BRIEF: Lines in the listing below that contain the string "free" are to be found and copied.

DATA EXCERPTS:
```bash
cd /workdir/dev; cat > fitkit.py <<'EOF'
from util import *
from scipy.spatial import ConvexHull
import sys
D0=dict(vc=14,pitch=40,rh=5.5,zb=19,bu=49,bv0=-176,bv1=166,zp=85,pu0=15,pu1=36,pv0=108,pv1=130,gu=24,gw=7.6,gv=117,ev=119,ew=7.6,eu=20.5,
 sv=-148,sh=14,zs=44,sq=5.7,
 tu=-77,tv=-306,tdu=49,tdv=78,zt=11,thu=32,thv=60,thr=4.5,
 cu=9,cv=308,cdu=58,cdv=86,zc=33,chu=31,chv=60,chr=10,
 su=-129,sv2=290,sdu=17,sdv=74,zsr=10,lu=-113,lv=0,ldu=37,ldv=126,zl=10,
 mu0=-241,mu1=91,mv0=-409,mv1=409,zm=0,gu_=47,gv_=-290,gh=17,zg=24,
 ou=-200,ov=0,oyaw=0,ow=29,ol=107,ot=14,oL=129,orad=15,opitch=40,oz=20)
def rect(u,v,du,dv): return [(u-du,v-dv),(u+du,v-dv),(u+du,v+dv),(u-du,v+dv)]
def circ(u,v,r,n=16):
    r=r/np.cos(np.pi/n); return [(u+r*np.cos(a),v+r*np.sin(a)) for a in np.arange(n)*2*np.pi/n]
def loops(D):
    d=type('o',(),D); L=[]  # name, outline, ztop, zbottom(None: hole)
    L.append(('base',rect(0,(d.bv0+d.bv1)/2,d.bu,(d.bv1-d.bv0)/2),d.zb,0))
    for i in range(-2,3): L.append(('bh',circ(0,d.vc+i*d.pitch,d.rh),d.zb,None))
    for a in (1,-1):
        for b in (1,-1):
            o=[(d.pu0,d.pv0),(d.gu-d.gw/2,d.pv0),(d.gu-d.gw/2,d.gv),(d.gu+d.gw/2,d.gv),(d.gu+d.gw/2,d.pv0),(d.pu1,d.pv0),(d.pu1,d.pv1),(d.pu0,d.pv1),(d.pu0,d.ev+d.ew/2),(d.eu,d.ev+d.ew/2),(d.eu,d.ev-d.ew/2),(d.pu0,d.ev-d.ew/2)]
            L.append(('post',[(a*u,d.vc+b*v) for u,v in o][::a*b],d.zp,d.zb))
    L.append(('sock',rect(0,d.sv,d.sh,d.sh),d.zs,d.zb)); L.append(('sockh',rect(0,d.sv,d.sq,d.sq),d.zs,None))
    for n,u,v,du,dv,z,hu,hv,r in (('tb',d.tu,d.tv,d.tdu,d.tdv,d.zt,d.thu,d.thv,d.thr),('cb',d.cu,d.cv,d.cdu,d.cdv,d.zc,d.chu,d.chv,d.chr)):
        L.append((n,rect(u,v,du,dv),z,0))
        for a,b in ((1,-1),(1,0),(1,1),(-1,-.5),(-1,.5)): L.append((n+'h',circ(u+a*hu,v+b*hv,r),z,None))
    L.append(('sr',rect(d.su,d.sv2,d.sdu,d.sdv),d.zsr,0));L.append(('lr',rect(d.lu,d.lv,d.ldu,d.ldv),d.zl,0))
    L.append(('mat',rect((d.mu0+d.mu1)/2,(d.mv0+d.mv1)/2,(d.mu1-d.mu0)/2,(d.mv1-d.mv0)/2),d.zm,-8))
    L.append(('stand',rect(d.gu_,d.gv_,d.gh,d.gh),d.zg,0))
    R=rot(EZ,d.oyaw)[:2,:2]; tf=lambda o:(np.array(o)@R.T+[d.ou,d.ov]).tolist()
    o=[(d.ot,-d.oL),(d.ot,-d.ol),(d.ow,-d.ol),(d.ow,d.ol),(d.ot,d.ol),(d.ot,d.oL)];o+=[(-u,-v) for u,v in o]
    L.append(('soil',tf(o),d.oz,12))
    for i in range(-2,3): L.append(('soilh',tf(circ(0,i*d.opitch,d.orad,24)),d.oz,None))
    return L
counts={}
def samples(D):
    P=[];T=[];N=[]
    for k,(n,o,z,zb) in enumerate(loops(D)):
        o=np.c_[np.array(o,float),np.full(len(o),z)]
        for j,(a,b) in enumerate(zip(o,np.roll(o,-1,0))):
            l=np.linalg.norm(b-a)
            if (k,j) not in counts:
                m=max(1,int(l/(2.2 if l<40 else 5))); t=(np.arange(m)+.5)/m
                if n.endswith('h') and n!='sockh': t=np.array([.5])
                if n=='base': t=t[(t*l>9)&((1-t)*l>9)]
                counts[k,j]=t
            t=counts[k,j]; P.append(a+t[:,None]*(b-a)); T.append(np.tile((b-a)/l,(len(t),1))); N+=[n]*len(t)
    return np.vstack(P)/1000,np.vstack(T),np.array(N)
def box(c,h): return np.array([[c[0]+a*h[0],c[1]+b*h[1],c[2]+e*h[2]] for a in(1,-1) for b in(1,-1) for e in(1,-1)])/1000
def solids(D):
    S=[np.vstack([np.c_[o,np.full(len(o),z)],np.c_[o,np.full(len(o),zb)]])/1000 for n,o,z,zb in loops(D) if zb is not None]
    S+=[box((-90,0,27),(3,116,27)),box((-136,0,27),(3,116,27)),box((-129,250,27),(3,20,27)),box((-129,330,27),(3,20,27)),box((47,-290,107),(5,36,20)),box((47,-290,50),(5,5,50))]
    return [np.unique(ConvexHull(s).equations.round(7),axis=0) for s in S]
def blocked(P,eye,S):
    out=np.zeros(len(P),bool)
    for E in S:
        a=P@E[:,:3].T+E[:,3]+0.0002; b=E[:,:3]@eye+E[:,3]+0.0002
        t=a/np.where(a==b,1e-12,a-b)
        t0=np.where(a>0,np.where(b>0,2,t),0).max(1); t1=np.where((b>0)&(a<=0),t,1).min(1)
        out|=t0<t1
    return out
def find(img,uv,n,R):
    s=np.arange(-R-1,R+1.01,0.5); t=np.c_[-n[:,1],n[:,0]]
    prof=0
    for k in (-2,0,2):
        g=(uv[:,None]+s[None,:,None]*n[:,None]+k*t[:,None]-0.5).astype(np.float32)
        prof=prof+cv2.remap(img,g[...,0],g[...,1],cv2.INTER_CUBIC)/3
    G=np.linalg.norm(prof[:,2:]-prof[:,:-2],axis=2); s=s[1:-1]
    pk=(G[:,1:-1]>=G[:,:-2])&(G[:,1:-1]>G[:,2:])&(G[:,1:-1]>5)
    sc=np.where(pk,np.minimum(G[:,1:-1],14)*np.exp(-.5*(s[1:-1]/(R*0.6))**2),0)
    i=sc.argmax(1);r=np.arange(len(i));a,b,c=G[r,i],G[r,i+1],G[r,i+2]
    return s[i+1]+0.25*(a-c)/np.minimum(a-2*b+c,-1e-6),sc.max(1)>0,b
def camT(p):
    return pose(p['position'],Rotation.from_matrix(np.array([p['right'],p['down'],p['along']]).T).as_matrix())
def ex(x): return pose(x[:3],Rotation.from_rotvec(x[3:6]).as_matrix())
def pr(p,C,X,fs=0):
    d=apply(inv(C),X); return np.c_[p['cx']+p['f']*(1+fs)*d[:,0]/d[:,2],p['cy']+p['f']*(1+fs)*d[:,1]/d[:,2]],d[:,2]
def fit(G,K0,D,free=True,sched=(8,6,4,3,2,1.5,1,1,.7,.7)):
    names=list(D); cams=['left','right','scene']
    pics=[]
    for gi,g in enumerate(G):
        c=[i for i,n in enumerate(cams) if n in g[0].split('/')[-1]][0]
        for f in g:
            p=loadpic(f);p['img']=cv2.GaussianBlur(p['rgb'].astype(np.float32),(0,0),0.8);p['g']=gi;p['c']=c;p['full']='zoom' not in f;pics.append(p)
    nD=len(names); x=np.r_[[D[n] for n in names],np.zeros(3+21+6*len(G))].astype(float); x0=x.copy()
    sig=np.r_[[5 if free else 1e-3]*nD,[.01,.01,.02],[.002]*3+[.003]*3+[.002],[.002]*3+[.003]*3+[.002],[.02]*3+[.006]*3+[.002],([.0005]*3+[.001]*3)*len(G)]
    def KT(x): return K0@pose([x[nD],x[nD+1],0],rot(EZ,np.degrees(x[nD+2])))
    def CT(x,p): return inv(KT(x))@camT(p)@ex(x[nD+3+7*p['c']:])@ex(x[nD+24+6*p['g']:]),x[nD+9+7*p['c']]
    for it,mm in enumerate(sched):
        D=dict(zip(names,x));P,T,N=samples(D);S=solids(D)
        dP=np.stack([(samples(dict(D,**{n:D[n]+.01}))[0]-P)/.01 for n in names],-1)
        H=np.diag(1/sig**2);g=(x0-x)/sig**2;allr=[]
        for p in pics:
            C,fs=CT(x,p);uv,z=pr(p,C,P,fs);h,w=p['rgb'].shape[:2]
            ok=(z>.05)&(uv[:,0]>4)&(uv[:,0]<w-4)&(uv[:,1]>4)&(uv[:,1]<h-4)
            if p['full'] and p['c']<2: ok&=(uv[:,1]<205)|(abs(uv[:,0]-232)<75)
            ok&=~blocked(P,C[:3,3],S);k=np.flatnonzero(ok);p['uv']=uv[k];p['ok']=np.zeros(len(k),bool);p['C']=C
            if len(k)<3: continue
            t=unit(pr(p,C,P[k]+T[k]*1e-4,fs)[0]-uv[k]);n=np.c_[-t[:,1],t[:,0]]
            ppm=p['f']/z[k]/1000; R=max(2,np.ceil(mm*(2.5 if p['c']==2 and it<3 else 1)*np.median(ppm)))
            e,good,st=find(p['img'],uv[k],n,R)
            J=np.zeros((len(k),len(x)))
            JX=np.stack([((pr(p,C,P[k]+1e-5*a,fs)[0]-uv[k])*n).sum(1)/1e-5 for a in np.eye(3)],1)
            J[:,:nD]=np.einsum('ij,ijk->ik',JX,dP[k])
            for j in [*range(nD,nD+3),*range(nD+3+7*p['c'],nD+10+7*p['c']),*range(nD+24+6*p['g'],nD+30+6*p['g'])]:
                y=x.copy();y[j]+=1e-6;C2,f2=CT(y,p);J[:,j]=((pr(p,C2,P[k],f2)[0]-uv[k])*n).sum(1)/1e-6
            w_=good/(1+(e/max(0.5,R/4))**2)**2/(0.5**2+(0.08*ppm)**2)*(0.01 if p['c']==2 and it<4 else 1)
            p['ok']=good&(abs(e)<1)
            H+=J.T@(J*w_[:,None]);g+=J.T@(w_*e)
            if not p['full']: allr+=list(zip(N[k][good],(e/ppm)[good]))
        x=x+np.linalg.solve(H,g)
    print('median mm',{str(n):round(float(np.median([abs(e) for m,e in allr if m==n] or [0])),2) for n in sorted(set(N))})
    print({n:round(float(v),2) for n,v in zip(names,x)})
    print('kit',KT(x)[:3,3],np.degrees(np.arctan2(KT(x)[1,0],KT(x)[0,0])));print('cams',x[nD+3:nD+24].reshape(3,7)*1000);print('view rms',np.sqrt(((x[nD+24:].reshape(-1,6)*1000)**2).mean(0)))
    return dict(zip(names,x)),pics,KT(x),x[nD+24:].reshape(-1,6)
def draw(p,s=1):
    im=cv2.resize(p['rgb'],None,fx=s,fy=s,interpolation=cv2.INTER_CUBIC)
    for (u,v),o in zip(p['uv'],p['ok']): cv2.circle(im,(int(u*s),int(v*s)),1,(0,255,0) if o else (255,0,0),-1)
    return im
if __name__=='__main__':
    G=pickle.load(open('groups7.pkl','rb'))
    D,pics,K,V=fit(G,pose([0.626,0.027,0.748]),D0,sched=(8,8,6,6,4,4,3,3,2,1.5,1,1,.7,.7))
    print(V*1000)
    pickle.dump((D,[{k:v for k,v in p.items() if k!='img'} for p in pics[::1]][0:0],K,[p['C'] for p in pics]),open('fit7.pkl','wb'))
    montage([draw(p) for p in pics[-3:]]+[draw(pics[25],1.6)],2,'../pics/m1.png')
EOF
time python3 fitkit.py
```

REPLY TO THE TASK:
def fit(G,K0,D,free=True,sched=(8,6,4,3,2,1.5,1,1,.7,.7)):
    sig=np.r_[[5 if free else 1e-3]*nD,[.01,.01,.02],[.002]*3+[.003]*3+[.002],[.002]*3+[.003]*3+[.002],[.02]*3+[.006]*3+[.002],([.0005]*3+[.001]*3)*len(G)]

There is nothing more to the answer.